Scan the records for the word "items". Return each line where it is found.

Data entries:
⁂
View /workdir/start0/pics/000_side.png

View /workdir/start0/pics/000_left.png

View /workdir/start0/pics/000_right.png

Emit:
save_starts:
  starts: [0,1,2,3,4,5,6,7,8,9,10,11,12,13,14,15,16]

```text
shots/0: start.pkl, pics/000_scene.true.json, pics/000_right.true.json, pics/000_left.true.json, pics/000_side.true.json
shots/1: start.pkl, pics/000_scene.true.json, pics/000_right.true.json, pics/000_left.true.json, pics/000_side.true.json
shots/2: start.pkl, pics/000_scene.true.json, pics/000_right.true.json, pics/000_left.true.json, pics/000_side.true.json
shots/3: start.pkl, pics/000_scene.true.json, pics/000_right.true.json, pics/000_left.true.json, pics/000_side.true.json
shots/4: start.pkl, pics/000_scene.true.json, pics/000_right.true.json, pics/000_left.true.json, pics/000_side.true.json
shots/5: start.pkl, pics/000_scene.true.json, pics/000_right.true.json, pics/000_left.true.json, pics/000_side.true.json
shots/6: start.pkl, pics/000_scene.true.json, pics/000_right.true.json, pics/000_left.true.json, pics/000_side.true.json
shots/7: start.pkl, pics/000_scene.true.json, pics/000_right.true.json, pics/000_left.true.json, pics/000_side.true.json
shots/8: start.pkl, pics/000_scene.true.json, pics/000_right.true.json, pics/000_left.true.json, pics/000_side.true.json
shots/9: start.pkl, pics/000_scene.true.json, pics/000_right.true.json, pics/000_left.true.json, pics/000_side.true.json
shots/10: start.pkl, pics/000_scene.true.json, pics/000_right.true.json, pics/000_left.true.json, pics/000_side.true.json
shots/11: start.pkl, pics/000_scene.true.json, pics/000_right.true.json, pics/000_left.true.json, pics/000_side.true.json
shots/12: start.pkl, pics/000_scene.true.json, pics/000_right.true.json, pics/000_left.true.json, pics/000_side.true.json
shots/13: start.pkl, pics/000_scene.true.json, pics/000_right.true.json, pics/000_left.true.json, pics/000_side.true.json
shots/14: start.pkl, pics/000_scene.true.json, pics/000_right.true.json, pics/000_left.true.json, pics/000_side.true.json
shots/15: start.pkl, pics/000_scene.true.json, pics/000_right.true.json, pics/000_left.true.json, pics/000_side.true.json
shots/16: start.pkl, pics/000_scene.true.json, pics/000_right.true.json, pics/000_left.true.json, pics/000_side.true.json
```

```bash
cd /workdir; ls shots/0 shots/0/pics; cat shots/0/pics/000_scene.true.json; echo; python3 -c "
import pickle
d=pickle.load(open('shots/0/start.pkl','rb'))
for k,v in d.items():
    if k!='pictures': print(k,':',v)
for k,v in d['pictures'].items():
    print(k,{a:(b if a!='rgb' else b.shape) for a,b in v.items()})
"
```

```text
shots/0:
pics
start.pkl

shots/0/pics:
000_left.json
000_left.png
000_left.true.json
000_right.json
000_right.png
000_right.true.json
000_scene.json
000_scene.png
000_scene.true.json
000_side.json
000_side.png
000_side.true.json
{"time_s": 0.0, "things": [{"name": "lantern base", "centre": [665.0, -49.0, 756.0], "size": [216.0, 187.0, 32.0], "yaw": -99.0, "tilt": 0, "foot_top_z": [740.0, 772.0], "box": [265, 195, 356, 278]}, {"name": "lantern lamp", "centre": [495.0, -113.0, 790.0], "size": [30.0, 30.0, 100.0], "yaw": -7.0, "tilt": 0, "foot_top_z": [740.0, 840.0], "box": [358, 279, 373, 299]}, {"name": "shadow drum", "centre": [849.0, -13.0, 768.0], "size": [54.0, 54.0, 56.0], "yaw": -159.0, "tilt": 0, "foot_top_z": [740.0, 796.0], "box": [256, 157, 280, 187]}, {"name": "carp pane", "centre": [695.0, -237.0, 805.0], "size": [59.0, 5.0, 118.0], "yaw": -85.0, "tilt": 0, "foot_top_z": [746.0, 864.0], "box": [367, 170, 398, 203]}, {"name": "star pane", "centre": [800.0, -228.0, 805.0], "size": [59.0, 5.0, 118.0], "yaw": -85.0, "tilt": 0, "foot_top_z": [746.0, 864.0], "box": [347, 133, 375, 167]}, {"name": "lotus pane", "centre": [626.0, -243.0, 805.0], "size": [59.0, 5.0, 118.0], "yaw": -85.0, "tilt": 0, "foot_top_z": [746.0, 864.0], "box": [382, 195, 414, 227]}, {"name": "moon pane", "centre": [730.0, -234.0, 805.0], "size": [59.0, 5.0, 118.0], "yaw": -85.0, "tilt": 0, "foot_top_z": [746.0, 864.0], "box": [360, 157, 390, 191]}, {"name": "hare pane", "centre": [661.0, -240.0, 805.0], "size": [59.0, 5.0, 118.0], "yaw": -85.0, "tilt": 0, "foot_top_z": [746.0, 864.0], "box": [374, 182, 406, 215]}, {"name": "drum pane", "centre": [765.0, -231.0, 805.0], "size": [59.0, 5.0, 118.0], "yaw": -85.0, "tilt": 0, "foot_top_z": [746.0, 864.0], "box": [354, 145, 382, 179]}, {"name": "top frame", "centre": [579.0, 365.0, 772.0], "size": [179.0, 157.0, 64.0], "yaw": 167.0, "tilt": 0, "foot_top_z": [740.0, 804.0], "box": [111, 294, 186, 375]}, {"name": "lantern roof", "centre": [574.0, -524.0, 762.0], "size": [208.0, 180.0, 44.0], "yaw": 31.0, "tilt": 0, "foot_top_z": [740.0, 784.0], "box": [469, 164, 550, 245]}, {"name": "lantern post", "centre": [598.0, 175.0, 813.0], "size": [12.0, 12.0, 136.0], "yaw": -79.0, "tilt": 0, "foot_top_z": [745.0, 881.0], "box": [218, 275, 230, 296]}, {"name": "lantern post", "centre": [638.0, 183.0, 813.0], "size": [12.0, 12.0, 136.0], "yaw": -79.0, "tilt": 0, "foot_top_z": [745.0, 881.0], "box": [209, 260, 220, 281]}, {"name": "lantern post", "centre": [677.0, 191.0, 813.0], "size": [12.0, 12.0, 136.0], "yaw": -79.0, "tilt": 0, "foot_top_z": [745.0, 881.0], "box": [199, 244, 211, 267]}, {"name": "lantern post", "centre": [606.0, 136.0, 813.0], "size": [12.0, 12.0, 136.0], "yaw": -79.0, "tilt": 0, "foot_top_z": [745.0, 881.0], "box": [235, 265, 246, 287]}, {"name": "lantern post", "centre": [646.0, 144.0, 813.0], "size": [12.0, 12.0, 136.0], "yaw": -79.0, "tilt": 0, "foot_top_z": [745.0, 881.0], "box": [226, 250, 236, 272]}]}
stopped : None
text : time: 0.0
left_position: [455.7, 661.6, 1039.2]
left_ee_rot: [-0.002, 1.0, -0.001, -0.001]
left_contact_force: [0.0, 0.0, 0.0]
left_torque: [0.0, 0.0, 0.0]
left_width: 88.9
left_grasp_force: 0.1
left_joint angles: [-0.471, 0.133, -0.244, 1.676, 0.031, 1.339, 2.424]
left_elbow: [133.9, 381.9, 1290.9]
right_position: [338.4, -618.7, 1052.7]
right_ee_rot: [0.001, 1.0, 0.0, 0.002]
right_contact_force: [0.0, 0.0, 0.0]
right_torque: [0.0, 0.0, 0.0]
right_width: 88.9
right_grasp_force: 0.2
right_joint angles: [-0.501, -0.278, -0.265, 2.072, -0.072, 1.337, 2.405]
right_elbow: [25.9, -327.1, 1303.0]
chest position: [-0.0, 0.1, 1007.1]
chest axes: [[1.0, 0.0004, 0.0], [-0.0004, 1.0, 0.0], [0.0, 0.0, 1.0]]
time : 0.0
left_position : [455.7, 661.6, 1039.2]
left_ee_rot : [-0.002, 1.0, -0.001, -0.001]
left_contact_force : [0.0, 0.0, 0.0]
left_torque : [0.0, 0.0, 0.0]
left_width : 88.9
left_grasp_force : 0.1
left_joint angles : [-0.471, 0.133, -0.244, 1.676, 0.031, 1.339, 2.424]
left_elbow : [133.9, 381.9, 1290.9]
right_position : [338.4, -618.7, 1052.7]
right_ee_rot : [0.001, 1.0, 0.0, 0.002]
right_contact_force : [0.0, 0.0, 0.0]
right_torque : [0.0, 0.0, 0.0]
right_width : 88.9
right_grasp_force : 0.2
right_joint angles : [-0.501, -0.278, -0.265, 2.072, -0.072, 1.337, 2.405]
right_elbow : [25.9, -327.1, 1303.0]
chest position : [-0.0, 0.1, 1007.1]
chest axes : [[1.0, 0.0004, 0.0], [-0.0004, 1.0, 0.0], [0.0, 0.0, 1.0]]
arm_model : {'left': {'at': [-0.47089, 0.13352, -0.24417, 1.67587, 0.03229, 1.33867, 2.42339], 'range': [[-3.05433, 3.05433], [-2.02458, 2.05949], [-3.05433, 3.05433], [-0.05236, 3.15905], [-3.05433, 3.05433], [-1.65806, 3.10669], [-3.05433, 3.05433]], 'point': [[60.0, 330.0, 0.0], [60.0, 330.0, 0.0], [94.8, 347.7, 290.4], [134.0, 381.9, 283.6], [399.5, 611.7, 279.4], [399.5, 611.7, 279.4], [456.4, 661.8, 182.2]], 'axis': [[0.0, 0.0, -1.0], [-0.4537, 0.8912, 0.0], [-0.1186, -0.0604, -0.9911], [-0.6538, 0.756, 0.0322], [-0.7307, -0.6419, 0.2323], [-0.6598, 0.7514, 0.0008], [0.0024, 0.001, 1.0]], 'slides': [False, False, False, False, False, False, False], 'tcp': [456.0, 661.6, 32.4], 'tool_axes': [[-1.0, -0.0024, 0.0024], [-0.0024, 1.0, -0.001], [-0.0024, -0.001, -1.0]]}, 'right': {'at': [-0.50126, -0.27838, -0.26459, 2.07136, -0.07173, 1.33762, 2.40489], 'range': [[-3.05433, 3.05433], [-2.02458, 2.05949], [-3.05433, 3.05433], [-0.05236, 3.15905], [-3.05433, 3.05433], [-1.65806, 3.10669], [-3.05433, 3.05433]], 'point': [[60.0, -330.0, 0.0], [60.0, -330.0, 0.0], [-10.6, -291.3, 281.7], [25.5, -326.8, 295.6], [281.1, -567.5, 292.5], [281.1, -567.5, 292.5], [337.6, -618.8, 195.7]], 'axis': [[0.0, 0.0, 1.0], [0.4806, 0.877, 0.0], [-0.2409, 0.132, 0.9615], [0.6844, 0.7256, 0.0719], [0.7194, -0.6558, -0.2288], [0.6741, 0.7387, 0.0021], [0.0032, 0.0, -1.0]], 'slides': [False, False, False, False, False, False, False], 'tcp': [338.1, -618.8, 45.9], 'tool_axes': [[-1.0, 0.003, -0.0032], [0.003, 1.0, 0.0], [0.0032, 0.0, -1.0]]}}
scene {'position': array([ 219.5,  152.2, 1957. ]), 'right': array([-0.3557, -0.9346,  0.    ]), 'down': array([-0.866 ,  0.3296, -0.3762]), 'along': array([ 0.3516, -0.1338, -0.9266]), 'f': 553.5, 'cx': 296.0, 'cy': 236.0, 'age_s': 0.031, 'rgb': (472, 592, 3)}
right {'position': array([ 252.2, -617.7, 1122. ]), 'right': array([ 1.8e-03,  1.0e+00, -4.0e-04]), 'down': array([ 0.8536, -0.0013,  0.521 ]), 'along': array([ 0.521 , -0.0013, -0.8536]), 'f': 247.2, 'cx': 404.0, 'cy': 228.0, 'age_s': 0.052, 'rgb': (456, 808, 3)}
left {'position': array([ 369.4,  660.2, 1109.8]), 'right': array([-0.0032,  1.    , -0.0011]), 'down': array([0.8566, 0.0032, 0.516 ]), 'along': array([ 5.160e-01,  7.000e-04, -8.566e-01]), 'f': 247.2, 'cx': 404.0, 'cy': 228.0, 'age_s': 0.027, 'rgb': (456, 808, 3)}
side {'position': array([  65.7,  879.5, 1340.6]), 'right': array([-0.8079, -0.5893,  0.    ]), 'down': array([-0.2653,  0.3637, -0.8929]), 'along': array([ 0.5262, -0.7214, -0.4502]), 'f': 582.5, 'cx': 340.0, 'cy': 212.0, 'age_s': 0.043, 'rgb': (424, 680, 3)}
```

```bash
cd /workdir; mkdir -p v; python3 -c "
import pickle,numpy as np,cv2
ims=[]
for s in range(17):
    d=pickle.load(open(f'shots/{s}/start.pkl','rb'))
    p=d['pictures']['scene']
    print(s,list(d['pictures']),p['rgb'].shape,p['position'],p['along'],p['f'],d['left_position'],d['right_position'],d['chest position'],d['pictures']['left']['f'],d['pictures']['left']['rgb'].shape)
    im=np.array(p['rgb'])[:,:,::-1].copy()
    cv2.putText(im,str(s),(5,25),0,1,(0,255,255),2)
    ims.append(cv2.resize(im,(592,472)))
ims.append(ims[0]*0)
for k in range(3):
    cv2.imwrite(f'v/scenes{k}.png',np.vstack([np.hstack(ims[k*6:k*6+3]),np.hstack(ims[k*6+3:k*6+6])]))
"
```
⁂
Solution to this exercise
for k,v in d.items():
for k,v in d['pictures'].items():
    print(k,{a:(b if a!='rgb' else b.shape) for a,b in v.items()})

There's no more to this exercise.